Gouvernorat de Martinique, Rivière-Salée. Août 1930…
À six mille kilomètres de la métropole qui prépare l'Exposition coloniale de 1931, la Martinique vit à l'heure des vacances d'été. Au milieu de la plantation, la rue Cases-Nègres : deux rangées de cases de bois désertées par les adultes partis travailler dans la canne à sucre sous le contrôle des économes et des commandeurs. Parmi les enfants qui passent leur été à s'amuser se trouve José, onze ans, orphelin élevé avec dureté et amour par M'an Tine, sa grand-mère. Protégé du vieux Médouze, qui lui conte les récits d'esclaves africains, José est un dépositaire des traditions orales. Bientôt, la vie séparera les enfants, au gré de leurs succès ou de leurs échecs scolaires : la "canne" pour les uns, le certificat d'études pour les autres, et pour les plus studieux, le lycée de Fort-de-France…

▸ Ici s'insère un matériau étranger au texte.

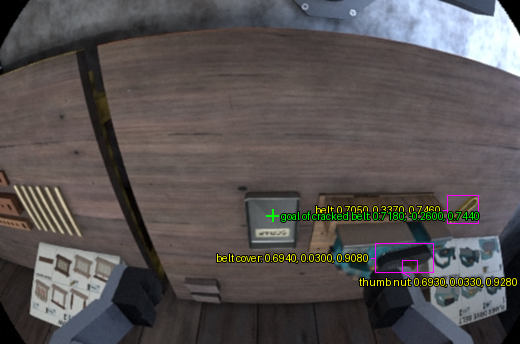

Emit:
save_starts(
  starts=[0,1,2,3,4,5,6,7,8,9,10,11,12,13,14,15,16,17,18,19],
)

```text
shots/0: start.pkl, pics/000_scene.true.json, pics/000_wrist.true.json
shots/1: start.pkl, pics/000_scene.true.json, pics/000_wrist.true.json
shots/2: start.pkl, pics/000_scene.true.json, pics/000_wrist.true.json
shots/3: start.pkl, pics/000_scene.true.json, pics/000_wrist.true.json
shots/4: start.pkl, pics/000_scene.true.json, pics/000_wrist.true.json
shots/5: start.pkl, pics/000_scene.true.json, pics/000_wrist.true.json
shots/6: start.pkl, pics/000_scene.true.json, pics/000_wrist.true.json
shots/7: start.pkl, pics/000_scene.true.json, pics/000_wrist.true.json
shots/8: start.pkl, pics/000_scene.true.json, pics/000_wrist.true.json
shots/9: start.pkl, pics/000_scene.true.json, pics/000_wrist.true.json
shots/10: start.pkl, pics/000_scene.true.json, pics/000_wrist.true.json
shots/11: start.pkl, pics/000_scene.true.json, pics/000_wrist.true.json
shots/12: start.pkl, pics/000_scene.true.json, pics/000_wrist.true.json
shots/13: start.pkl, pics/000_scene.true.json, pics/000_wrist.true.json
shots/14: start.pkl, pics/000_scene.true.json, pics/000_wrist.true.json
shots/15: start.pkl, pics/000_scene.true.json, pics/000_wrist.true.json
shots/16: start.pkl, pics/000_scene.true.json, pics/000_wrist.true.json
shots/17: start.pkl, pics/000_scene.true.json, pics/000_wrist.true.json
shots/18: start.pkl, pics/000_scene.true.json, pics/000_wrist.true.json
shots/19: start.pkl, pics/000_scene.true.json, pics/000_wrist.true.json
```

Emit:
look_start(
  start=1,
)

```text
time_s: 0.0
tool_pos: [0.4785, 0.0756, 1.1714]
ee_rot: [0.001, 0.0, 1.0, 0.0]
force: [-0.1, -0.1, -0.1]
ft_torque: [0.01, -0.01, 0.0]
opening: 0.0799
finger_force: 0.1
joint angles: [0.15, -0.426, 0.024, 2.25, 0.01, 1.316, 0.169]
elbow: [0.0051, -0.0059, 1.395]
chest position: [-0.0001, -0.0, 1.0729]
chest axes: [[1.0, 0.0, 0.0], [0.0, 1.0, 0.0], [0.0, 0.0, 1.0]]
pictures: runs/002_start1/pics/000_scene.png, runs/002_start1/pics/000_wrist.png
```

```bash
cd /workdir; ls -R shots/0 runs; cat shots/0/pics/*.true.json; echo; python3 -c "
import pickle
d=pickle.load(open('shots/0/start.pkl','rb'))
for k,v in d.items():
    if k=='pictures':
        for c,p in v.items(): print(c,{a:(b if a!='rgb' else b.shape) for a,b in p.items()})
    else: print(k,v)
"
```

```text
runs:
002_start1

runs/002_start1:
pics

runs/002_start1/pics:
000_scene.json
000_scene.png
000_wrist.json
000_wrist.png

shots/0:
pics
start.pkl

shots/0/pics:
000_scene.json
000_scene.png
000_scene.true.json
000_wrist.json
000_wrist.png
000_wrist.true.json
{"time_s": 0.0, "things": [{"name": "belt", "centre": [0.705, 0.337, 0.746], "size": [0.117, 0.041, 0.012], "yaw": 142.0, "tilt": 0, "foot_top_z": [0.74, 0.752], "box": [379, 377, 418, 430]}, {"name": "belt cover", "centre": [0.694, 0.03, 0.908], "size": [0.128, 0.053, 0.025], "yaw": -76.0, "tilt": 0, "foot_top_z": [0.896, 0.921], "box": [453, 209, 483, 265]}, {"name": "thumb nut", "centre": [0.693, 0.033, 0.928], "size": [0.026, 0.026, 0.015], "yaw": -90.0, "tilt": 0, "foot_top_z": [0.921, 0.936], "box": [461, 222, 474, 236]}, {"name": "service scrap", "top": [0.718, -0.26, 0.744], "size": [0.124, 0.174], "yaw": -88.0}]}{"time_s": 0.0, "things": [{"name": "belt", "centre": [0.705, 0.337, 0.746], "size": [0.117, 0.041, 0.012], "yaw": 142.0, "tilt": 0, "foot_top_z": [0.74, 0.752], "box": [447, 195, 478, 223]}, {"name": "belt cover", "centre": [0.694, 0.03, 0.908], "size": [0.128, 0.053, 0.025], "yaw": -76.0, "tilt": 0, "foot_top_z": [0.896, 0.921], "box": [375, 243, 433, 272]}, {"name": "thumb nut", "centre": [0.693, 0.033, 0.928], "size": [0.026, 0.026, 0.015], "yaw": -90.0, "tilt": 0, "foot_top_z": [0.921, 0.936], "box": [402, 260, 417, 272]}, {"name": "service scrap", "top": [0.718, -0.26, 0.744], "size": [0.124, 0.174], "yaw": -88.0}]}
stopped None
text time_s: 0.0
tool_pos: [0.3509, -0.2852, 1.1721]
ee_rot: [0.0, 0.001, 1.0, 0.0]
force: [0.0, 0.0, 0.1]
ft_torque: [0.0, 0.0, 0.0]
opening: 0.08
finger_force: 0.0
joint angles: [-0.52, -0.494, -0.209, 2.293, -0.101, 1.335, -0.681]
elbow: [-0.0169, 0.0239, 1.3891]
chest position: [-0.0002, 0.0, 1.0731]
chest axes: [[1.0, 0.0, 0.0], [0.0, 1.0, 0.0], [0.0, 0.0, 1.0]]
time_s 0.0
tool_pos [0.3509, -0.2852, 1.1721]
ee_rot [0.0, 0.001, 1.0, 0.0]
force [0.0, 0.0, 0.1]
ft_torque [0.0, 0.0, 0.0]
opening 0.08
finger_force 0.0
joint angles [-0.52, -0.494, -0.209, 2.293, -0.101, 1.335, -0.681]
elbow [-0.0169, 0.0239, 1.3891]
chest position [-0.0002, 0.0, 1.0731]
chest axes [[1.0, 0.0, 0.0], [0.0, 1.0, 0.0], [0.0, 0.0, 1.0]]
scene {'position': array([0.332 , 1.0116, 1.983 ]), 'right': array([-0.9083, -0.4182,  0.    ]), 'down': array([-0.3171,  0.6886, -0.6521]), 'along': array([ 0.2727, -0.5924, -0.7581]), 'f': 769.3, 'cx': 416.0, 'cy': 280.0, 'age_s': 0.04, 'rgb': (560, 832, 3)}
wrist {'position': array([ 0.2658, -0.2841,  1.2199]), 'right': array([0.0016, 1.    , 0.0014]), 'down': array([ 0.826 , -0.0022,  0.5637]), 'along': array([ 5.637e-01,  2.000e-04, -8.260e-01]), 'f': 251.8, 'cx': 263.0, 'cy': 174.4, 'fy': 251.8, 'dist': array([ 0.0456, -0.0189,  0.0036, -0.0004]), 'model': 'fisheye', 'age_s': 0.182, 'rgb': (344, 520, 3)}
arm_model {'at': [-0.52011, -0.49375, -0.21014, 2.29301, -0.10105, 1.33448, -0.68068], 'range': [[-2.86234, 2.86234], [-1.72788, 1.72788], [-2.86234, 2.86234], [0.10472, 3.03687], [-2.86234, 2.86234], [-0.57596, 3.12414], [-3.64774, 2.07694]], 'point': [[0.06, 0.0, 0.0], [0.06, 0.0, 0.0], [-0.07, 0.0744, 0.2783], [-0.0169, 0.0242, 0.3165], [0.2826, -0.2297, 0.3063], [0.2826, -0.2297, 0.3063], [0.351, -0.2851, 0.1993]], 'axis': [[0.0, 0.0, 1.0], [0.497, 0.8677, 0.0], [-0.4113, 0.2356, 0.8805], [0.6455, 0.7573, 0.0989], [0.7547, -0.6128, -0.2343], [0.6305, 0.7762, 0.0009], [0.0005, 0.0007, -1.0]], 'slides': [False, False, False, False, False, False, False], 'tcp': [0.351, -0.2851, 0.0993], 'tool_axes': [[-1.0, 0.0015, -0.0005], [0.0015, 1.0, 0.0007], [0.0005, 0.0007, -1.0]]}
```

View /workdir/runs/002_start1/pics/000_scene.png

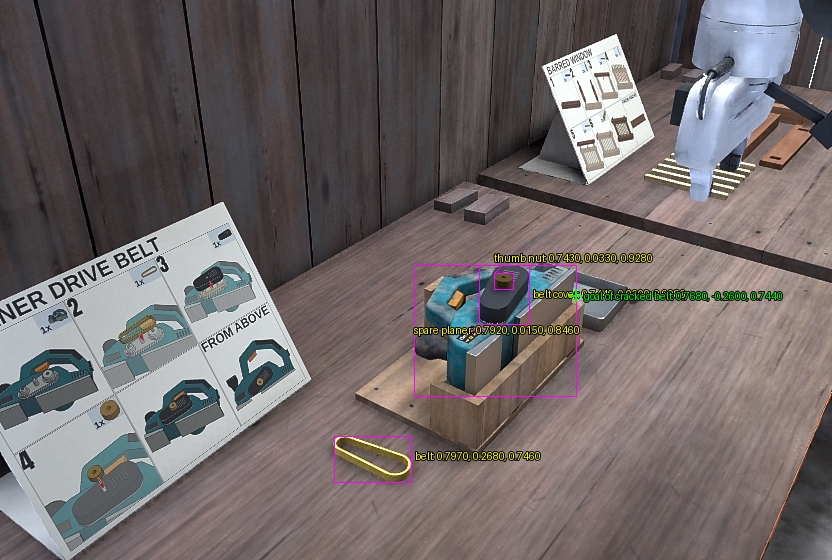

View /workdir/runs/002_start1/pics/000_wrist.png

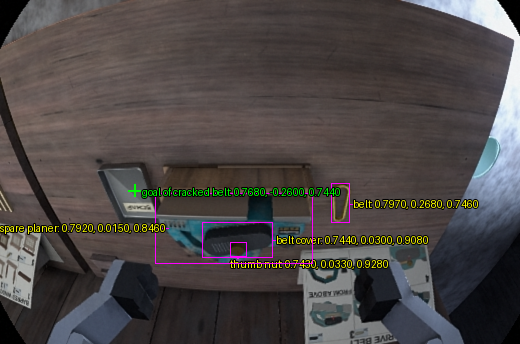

Premier long-métrage de la réalisatrice martiniquaise Euzhan Palcy, Rue Cases-Nègres est l'adaptation passionnée du grand roman créole de Joseph Zobel. Sous le regard d'un jeune garçon situé à un âge charnière, c'est une page de l'histoire coloniale qui se raconte : celle des coupeurs de canne, tout comme celle des békés qui les exploitent. Contre l'omission et l'injustice d'un système aliénant, les souvenirs de José, teintés de nostalgie, amorcent l'apprentissage d'une vie nouvelle s'appuyant sur la transmission des anciens. Soutenue à l'époque par François Truffaut, Euzhan Palcy filme ce récit de cœur avec une justesse naturelle, sans misérabilisme ni édulcoration et en laissant le champ à la réalité nue. Récompensé par de très nombreux prix à travers le monde, Rue Cases-Nègres, en plus d'être un symbole de l'identité collective antillaise, demeure un classique universel.